Ma di cosa si era ammalata Lizzie Siddal? I medici avanzarono varie ipotesi: dalla tisi alla deviazione della spina dorsale, senza giungere mai a una diagnosi certa.

L’unica evidenza era che quando Rossetti si allontanava per correre dietro qualche gonnella, Lizzie veniva colta da crisi che la destabilizzavano gravemente. Il recupero delle forze poteva avvenire con una rapidità sorprendente se l’artista tornava al suo fianco dopo aver rinunciato all’ennesimo tradimento. Per sopportare i malesseri e il dolore, Lizzie aveva iniziato ad assumere forti dosi di laudano, dal quale sviluppò una irrisolvibile dipendenza.  
È presumibile che nel 1854, proprio durante una permanenza a Hastings, località climaticamente adatta a una convalescenza, Rossetti avesse chiesto a Lizzie di sposarlo, ma non vi fu alcuna pianificazione delle nozze, dovendo l’artista osservare il lutto per la morte del padre. Se da una parte la famiglia Rossetti osteggiava il matrimonio, Ruskin, divenuto un forte supporto affettivo e materiale per Lizzie, tentò più volte di convincere l’amico a concretizzare la promessa. Il comportamento di Rossetti si manteneva però sempre molto irrispettoso e altalenante: si innamorava di altre fanciulle, sperperava il denaro che sarebbe dovuto servire per sposarsi, illudeva e disilludeva Lizzie di continuo; e ad ogni fuga dell’artista corrispondeva una grave crisi emotiva e fisica della ragazza. Fino a quando, nel 1857, avendo definitivamente compreso l’amara realtà sulle prospettive della sua relazione, Lizzie decise di lasciare Londra e di allontanarsi da lui, con l’idea di rendersi completamente indipendente. Nel 1858, i segni concreti della malattia si fecero evidenti: la dipendenza dal laudano l’aveva resa debolissima e non era in grado né di scrivere né di dipingere. La salute di Lizzie si aggravò inesorabilmente. Rossetti, davanti alla ormai palpabile possibilità di perderla, si autoaccusò di essere stato negligente e dichiarò di volerla sposare non appena fosse stata abbastanza in forze da riuscire a raggiungere la chiesa.
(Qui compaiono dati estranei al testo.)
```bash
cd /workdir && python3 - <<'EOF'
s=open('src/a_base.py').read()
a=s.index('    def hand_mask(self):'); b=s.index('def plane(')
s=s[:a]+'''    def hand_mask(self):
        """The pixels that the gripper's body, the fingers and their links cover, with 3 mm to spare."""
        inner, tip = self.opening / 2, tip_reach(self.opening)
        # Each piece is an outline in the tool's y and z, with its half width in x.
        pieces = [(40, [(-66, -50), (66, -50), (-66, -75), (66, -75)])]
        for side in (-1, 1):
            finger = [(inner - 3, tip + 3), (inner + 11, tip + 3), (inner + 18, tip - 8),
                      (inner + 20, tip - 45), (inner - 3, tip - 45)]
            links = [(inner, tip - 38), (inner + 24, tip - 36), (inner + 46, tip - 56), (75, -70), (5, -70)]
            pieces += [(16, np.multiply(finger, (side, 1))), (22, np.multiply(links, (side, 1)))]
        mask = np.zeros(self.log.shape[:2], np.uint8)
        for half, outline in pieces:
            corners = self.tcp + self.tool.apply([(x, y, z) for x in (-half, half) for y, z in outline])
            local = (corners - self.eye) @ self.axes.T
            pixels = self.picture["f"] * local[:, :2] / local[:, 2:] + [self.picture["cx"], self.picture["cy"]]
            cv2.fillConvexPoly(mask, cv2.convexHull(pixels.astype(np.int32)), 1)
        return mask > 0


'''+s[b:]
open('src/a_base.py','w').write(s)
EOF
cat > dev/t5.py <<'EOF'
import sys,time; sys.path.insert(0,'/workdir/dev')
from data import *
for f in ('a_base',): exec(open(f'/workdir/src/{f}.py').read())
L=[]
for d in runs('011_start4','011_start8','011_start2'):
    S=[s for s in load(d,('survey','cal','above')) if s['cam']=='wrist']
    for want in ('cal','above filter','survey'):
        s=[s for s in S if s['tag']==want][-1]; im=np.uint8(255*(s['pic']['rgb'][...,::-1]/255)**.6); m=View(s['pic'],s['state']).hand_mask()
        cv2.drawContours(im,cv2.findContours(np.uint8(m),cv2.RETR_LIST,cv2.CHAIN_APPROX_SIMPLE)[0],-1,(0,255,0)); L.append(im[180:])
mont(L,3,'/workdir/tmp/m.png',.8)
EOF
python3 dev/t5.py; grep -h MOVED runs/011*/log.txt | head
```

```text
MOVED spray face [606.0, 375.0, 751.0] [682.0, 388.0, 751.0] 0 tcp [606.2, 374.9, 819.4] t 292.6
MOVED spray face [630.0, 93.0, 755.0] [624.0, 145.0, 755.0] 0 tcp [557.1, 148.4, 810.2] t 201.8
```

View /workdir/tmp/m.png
Lizzie, che invece aveva smesso di pensare a quel matrimonio, avrebbe solo voluto farla finita. Nonostante tutto, il 23 maggio 1860 le nozze furono celebrate in presenza dei soli testimoni, arruolati per l’occasione, e senza né amici né familiari intorno.
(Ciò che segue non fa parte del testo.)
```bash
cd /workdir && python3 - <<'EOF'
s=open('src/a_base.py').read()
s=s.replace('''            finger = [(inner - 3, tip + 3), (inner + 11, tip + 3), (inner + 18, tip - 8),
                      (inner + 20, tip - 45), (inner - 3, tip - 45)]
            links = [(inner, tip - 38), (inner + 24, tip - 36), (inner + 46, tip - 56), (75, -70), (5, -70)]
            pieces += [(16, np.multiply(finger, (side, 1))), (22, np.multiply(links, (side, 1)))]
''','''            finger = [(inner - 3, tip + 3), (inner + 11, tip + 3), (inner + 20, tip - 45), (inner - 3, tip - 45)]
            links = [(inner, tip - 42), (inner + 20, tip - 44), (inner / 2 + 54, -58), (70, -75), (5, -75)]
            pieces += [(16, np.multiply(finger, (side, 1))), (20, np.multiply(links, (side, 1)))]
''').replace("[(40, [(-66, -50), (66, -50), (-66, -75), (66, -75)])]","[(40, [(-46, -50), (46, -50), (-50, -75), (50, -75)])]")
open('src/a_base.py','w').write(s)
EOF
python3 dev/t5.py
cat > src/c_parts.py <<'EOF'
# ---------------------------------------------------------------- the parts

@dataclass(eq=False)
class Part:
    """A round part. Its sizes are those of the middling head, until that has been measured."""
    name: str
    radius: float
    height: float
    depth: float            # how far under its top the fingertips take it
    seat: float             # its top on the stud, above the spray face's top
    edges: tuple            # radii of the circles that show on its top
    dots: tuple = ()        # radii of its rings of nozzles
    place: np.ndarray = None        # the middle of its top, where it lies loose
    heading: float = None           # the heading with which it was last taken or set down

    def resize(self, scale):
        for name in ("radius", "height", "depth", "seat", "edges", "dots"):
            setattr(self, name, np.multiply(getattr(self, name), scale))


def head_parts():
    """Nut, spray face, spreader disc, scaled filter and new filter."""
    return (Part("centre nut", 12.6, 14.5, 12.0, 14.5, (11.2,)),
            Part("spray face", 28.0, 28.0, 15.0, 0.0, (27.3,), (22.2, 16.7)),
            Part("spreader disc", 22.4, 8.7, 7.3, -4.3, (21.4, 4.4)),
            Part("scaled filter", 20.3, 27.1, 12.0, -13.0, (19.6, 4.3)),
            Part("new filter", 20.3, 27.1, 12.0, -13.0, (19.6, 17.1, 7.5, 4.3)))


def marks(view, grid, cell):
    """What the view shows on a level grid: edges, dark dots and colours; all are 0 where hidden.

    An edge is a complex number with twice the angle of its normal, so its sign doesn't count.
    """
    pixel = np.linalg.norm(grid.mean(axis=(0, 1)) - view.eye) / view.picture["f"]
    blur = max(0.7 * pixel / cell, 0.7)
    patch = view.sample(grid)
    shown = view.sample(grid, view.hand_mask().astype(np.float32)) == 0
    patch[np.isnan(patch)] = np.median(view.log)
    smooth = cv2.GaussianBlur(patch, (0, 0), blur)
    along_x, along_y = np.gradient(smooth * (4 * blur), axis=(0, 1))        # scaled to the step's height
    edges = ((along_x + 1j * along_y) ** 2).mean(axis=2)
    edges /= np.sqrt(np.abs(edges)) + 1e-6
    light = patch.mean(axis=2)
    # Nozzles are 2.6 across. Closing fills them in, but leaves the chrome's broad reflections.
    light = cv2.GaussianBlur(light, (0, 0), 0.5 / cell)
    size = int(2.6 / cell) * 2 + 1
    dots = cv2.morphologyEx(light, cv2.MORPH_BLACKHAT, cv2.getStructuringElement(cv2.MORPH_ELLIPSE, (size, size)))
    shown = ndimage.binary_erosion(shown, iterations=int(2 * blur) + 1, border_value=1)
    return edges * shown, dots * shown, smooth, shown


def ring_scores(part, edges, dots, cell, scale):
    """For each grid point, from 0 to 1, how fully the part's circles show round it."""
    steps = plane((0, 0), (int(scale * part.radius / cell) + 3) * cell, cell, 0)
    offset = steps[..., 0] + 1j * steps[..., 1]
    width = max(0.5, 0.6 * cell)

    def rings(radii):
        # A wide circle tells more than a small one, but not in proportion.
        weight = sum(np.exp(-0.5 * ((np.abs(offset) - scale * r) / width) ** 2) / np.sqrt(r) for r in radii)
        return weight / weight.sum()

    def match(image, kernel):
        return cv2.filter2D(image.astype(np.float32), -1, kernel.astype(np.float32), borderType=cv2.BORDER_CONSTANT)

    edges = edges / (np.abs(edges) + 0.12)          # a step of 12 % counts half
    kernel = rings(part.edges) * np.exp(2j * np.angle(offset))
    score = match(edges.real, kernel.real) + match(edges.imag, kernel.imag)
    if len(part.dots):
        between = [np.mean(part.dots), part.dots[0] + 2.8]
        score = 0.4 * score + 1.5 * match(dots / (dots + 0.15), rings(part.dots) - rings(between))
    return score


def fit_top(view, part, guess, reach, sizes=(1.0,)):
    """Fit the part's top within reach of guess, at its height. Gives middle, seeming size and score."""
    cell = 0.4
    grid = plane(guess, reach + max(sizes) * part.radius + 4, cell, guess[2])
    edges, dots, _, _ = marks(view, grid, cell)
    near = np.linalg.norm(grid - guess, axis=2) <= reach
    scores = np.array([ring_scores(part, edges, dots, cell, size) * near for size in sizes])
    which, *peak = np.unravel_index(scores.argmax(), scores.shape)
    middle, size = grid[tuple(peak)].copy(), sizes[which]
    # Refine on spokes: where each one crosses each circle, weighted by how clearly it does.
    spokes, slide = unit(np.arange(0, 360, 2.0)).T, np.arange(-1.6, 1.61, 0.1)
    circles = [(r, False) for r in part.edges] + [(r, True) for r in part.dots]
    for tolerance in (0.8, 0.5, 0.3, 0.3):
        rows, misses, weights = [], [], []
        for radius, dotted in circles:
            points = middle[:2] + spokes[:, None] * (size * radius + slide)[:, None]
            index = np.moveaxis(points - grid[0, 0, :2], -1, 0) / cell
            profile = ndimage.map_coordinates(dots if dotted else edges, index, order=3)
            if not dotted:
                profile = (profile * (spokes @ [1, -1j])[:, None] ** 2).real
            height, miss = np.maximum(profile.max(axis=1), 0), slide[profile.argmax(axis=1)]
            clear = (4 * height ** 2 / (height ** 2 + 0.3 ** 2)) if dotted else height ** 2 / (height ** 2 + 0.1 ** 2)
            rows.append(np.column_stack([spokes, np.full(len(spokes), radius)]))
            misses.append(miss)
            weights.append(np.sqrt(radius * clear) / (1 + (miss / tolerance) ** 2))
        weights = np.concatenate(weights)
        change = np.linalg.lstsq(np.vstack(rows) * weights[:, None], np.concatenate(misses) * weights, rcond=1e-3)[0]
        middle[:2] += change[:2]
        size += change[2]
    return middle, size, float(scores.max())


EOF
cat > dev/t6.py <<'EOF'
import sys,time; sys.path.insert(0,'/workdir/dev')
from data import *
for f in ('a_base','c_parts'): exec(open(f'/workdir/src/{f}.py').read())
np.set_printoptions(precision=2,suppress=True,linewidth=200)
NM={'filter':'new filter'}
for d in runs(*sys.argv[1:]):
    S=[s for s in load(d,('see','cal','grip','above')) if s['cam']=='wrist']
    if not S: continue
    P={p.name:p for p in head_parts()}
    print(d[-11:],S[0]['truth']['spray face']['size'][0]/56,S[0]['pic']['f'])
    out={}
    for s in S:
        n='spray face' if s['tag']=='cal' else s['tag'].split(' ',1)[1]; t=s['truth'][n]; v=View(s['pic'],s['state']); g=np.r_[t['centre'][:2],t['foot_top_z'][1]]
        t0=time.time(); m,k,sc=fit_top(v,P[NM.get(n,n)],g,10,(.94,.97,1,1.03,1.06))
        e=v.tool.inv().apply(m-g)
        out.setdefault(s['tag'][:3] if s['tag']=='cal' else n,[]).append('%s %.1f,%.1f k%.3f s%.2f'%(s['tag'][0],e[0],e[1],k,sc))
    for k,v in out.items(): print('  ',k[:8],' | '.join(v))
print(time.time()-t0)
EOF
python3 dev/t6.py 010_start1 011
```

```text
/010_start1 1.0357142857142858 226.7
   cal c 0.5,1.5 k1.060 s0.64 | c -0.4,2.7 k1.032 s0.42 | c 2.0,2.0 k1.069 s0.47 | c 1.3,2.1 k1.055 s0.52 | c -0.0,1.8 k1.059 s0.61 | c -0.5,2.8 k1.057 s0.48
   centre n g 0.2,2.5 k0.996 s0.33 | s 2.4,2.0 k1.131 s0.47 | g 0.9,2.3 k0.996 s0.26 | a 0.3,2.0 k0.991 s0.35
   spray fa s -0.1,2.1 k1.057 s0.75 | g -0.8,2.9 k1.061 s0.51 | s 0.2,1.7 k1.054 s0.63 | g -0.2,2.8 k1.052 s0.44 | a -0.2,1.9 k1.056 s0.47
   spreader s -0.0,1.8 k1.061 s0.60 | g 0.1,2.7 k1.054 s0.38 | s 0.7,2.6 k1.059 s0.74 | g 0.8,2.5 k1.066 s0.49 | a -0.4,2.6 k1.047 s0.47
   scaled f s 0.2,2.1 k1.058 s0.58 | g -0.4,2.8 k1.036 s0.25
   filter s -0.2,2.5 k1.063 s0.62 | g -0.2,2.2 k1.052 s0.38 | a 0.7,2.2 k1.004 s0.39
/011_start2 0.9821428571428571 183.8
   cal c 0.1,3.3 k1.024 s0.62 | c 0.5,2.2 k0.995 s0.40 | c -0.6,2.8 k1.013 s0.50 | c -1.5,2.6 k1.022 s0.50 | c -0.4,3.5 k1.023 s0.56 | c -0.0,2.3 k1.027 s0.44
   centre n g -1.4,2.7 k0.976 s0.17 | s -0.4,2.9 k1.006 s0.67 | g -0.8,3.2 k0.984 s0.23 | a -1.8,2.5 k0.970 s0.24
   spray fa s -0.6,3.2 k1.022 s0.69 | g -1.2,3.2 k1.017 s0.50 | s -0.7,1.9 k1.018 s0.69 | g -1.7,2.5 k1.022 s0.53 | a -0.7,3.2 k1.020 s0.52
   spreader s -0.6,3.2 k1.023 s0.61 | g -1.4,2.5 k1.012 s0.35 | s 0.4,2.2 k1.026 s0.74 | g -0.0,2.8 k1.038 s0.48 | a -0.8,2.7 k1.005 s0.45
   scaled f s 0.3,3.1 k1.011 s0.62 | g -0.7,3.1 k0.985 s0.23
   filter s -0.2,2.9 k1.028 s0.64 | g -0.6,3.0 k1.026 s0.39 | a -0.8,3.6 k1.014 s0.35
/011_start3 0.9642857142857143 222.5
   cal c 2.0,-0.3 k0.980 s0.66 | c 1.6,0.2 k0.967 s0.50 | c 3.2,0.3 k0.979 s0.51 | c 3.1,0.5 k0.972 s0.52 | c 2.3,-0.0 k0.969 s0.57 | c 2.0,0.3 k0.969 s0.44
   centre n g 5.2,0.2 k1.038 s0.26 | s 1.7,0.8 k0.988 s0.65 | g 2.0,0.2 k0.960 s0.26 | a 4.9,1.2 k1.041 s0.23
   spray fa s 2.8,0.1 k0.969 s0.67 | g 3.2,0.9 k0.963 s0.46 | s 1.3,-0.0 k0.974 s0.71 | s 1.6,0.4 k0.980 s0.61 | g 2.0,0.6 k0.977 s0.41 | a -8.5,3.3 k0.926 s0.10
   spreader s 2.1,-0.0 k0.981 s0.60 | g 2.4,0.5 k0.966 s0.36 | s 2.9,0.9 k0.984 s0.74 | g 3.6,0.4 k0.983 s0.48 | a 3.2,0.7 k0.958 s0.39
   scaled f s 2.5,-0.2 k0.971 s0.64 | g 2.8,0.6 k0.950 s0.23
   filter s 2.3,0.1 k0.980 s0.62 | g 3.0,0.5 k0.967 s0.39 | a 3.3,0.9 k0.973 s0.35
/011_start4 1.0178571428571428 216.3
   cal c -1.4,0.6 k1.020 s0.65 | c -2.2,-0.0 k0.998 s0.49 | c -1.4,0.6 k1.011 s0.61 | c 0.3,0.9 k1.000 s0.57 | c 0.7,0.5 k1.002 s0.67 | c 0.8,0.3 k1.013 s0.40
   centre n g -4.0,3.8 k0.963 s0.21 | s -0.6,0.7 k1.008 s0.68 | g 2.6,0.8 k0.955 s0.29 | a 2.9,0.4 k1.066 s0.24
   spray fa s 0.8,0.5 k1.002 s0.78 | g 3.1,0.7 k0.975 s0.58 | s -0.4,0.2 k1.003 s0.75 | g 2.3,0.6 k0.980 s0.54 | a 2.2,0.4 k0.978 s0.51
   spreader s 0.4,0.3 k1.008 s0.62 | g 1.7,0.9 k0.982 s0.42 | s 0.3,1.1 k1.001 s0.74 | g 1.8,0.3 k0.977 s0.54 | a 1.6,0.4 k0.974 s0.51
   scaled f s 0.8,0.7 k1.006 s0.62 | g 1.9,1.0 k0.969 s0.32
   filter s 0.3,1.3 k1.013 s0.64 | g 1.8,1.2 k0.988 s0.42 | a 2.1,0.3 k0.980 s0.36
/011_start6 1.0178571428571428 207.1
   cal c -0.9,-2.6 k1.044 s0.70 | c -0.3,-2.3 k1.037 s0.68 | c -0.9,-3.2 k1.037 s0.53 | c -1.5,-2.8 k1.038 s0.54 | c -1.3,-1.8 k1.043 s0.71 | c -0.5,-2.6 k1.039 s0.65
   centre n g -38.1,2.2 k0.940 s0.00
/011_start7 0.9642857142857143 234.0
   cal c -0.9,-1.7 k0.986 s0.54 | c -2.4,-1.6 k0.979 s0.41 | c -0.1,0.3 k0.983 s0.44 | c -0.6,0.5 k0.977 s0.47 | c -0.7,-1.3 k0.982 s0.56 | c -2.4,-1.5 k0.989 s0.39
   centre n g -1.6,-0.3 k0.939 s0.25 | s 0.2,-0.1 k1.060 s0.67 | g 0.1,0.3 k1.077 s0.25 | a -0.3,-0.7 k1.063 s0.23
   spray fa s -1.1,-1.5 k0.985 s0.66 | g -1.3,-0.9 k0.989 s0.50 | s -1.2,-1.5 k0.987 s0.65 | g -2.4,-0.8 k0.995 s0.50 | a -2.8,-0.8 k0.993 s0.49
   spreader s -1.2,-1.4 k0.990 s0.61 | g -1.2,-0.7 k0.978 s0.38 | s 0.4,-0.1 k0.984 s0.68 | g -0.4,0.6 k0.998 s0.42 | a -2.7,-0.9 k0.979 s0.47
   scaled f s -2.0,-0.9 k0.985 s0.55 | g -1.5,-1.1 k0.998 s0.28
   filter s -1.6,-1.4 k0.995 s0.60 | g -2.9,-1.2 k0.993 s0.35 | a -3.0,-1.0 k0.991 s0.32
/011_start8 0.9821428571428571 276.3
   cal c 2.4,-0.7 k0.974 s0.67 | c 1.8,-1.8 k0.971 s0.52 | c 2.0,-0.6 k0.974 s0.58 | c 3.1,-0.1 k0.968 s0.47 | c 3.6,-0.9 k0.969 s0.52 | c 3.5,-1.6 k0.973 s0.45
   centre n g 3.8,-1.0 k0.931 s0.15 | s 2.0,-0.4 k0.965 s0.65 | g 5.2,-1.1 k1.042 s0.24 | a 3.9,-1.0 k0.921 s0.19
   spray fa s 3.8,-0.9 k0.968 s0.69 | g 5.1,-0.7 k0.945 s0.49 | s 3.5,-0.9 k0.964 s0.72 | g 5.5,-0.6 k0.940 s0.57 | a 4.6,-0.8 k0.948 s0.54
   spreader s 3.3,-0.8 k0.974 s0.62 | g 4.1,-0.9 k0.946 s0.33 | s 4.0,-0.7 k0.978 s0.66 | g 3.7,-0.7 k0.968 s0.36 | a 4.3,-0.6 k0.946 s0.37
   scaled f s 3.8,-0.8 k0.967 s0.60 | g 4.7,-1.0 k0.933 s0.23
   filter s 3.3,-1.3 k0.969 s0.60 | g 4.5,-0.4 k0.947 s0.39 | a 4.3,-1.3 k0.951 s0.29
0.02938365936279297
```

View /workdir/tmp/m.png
Alla sofferenza di una vita vissuta senza pace nel cuore, tormentata da una passione, sì, corrisposta, è vero, ma a prezzo di tali e tanti tradimenti, si aggiunse il dolore per la perdita della loro prima figlia, che purtroppo, ma non del tutto inaspettatamente, nacque morta. Rossetti era terrorizzato di perdere anche la “sua” Lizzie, la quale, prostrata a causa del tragico parto, assumeva laudano in quantità sempre maggiori, aggravando la propria tossicodipendenza.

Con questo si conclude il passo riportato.